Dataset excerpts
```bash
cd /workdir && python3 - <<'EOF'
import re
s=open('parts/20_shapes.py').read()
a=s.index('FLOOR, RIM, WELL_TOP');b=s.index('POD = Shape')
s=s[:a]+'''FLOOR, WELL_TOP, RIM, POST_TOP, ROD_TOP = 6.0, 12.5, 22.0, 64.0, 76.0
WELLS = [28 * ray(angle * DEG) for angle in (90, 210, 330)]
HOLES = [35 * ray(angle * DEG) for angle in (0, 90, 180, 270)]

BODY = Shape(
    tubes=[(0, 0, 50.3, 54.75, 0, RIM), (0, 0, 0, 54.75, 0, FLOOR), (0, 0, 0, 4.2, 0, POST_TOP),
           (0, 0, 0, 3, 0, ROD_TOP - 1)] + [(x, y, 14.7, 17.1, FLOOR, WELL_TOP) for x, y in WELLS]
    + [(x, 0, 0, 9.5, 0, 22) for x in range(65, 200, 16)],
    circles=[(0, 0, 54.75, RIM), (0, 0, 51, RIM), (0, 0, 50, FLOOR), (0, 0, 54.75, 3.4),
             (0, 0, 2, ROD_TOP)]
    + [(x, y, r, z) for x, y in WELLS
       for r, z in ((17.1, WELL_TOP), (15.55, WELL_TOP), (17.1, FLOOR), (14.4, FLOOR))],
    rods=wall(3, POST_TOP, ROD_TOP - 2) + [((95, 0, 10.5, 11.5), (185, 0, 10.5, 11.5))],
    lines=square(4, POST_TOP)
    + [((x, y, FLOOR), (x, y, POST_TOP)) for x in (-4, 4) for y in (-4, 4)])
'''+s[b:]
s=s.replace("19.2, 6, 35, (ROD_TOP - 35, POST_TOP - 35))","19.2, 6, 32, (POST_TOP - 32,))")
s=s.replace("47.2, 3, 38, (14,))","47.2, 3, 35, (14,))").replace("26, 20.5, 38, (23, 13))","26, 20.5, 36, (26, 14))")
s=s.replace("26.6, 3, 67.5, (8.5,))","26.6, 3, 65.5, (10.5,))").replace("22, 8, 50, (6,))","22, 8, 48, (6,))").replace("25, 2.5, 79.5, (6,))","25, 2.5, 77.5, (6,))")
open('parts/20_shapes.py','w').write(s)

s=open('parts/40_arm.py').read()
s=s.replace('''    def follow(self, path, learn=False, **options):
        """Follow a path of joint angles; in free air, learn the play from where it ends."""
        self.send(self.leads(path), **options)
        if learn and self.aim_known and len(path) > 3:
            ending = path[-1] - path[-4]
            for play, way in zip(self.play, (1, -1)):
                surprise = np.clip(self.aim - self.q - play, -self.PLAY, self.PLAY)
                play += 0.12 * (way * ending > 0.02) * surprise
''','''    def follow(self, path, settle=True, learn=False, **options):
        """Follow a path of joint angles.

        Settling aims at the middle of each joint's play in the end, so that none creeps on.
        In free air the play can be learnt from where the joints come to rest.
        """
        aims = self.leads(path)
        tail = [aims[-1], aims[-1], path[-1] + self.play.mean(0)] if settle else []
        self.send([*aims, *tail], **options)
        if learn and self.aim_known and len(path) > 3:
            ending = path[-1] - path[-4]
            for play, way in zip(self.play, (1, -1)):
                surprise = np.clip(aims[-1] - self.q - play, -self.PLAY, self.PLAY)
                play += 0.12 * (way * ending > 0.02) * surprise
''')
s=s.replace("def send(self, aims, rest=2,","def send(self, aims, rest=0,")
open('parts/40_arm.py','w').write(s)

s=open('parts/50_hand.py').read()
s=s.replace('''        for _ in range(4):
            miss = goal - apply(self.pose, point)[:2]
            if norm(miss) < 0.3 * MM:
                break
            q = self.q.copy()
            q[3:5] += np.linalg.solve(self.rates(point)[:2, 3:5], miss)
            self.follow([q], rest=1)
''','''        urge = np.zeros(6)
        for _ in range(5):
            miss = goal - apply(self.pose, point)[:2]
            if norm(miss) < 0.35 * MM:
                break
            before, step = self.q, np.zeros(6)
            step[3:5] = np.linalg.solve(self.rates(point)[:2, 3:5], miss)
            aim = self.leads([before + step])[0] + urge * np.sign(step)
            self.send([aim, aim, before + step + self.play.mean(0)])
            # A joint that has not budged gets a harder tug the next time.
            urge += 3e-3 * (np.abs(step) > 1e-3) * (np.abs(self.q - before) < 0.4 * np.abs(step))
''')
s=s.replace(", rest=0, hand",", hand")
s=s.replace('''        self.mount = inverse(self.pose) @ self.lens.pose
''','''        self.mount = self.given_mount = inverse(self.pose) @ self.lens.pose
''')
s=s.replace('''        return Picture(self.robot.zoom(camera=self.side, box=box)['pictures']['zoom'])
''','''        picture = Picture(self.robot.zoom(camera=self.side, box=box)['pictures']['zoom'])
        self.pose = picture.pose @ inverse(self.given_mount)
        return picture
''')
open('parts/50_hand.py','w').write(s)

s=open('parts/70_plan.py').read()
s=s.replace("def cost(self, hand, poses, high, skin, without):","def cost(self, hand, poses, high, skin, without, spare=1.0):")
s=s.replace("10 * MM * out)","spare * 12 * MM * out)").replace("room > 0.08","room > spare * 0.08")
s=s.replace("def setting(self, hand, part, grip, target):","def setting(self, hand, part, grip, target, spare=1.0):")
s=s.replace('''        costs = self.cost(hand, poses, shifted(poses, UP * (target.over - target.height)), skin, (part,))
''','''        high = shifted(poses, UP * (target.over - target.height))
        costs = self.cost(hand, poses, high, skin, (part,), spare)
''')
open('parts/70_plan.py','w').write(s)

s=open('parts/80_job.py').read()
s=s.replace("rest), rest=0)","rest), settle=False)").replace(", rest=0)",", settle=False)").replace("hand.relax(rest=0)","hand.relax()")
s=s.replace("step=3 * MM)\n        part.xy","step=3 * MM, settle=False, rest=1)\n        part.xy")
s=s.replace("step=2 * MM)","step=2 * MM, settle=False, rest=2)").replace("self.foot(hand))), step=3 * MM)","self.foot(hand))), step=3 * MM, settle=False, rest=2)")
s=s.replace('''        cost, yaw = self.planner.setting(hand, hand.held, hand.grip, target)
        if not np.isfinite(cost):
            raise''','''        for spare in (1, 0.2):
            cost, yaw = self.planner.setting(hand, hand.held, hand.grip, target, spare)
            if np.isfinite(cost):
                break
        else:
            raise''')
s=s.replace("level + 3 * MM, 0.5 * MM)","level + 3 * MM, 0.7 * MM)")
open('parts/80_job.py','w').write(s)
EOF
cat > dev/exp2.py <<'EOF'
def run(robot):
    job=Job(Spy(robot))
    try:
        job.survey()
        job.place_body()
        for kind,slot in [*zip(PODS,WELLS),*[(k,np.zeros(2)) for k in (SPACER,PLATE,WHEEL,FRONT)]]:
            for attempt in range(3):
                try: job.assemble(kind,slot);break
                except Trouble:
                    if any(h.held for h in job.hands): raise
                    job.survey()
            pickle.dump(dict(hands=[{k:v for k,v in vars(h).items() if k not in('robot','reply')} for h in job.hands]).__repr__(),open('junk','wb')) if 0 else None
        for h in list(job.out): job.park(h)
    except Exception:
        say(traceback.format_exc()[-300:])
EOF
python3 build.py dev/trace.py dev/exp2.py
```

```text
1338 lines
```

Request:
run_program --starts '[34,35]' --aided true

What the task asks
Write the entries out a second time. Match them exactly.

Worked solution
```bash
cd /workdir && python3 - <<'EOF'
import re
s=open('parts/20_shapes.py').read()
a=s.index('FLOOR, RIM, WELL_TOP');b=s.index('POD = Shape')
s=s[:a]+'''FLOOR, WELL_TOP, RIM, POST_TOP, ROD_TOP = 6.0, 12.5, 22.0, 64.0, 76.0
WELLS = [28 * ray(angle * DEG) for angle in (90, 210, 330)]
HOLES = [35 * ray(angle * DEG) for angle in (0, 90, 180, 270)]

BODY = Shape(
    tubes=[(0, 0, 50.3, 54.75, 0, RIM), (0, 0, 0, 54.75, 0, FLOOR), (0, 0, 0, 4.2, 0, POST_TOP),
           (0, 0, 0, 3, 0, ROD_TOP - 1)] + [(x, y, 14.7, 17.1, FLOOR, WELL_TOP) for x, y in WELLS]
    + [(x, 0, 0, 9.5, 0, 22) for x in range(65, 200, 16)],
    circles=[(0, 0, 54.75, RIM), (0, 0, 51, RIM), (0, 0, 50, FLOOR), (0, 0, 54.75, 3.4),
             (0, 0, 2, ROD_TOP)]
    + [(x, y, r, z) for x, y in WELLS
       for r, z in ((17.1, WELL_TOP), (15.55, WELL_TOP), (17.1, FLOOR), (14.4, FLOOR))],
    rods=wall(3, POST_TOP, ROD_TOP - 2) + [((95, 0, 10.5, 11.5), (185, 0, 10.5, 11.5))],
    lines=square(4, POST_TOP)
    + [((x, y, FLOOR), (x, y, POST_TOP)) for x in (-4, 4) for y in (-4, 4)])
'''+s[b:]
s=s.replace("19.2, 6, 35, (ROD_TOP - 35, POST_TOP - 35))","19.2, 6, 32, (POST_TOP - 32,))")
s=s.replace("47.2, 3, 38, (14,))","47.2, 3, 35, (14,))").replace("26, 20.5, 38, (23, 13))","26, 20.5, 36, (26, 14))")
s=s.replace("26.6, 3, 67.5, (8.5,))","26.6, 3, 65.5, (10.5,))").replace("22, 8, 50, (6,))","22, 8, 48, (6,))").replace("25, 2.5, 79.5, (6,))","25, 2.5, 77.5, (6,))")
open('parts/20_shapes.py','w').write(s)

s=open('parts/40_arm.py').read()
s=s.replace('''    def follow(self, path, learn=False, **options):
        """Follow a path of joint angles; in free air, learn the play from where it ends."""
        self.send(self.leads(path), **options)
        if learn and self.aim_known and len(path) > 3:
            ending = path[-1] - path[-4]
            for play, way in zip(self.play, (1, -1)):
                surprise = np.clip(self.aim - self.q - play, -self.PLAY, self.PLAY)
                play += 0.12 * (way * ending > 0.02) * surprise
''','''    def follow(self, path, settle=True, learn=False, **options):
        """Follow a path of joint angles.

        Settling aims at the middle of each joint's play in the end, so that none creeps on.
        In free air the play can be learnt from where the joints come to rest.
        """
        aims = self.leads(path)
        tail = [aims[-1], aims[-1], path[-1] + self.play.mean(0)] if settle else []
        self.send([*aims, *tail], **options)
        if learn and self.aim_known and len(path) > 3:
            ending = path[-1] - path[-4]
            for play, way in zip(self.play, (1, -1)):
                surprise = np.clip(aims[-1] - self.q - play, -self.PLAY, self.PLAY)
                play += 0.12 * (way * ending > 0.02) * surprise
''')
s=s.replace("def send(self, aims, rest=2,","def send(self, aims, rest=0,")
open('parts/40_arm.py','w').write(s)

s=open('parts/50_hand.py').read()
s=s.replace('''        for _ in range(4):
            miss = goal - apply(self.pose, point)[:2]
            if norm(miss) < 0.3 * MM:
                break
            q = self.q.copy()
            q[3:5] += np.linalg.solve(self.rates(point)[:2, 3:5], miss)
            self.follow([q], rest=1)
''','''        urge = np.zeros(6)
        for _ in range(5):
            miss = goal - apply(self.pose, point)[:2]
            if norm(miss) < 0.35 * MM:
                break
            before, step = self.q, np.zeros(6)
            step[3:5] = np.linalg.solve(self.rates(point)[:2, 3:5], miss)
            aim = self.leads([before + step])[0] + urge * np.sign(step)
            self.send([aim, aim, before + step + self.play.mean(0)])
            # A joint that has not budged gets a harder tug the next time.
            urge += 3e-3 * (np.abs(step) > 1e-3) * (np.abs(self.q - before) < 0.4 * np.abs(step))
''')
s=s.replace(", rest=0, hand",", hand")
s=s.replace('''        self.mount = inverse(self.pose) @ self.lens.pose
''','''        self.mount = self.given_mount = inverse(self.pose) @ self.lens.pose
''')
s=s.replace('''        return Picture(self.robot.zoom(camera=self.side, box=box)['pictures']['zoom'])
''','''        picture = Picture(self.robot.zoom(camera=self.side, box=box)['pictures']['zoom'])
        self.pose = picture.pose @ inverse(self.given_mount)
        return picture
''')
open('parts/50_hand.py','w').write(s)

s=open('parts/70_plan.py').read()
s=s.replace("def cost(self, hand, poses, high, skin, without):","def cost(self, hand, poses, high, skin, without, spare=1.0):")
s=s.replace("10 * MM * out)","spare * 12 * MM * out)").replace("room > 0.08","room > spare * 0.08")
s=s.replace("def setting(self, hand, part, grip, target):","def setting(self, hand, part, grip, target, spare=1.0):")
s=s.replace('''        costs = self.cost(hand, poses, shifted(poses, UP * (target.over - target.height)), skin, (part,))
''','''        high = shifted(poses, UP * (target.over - target.height))
        costs = self.cost(hand, poses, high, skin, (part,), spare)
''')
open('parts/70_plan.py','w').write(s)

s=open('parts/80_job.py').read()
s=s.replace("rest), rest=0)","rest), settle=False)").replace(", rest=0)",", settle=False)").replace("hand.relax(rest=0)","hand.relax()")
s=s.replace("step=3 * MM)\n        part.xy","step=3 * MM, settle=False, rest=1)\n        part.xy")
s=s.replace("step=2 * MM)","step=2 * MM, settle=False, rest=2)").replace("self.foot(hand))), step=3 * MM)","self.foot(hand))), step=3 * MM, settle=False, rest=2)")
s=s.replace('''        cost, yaw = self.planner.setting(hand, hand.held, hand.grip, target)
        if not np.isfinite(cost):
            raise''','''        for spare in (1, 0.2):
            cost, yaw = self.planner.setting(hand, hand.held, hand.grip, target, spare)
            if np.isfinite(cost):
                break
        else:
            raise''')
s=s.replace("level + 3 * MM, 0.5 * MM)","level + 3 * MM, 0.7 * MM)")
open('parts/80_job.py','w').write(s)
EOF
cat > dev/exp2.py <<'EOF'
def run(robot):
    job=Job(Spy(robot))
    try:
        job.survey()
        job.place_body()
        for kind,slot in [*zip(PODS,WELLS),*[(k,np.zeros(2)) for k in (SPACER,PLATE,WHEEL,FRONT)]]:
            for attempt in range(3):
                try: job.assemble(kind,slot);break
                except Trouble:
                    if any(h.held for h in job.hands): raise
                    job.survey()
            pickle.dump(dict(hands=[{k:v for k,v in vars(h).items() if k not in('robot','reply')} for h in job.hands]).__repr__(),open('junk','wb')) if 0 else None
        for h in list(job.out): job.park(h)
    except Exception:
        say(traceback.format_exc()[-300:])
EOF
python3 build.py dev/trace.py dev/exp2.py
```

```text
1338 lines
```

Request:
run_program --starts '[34,35]' --aided true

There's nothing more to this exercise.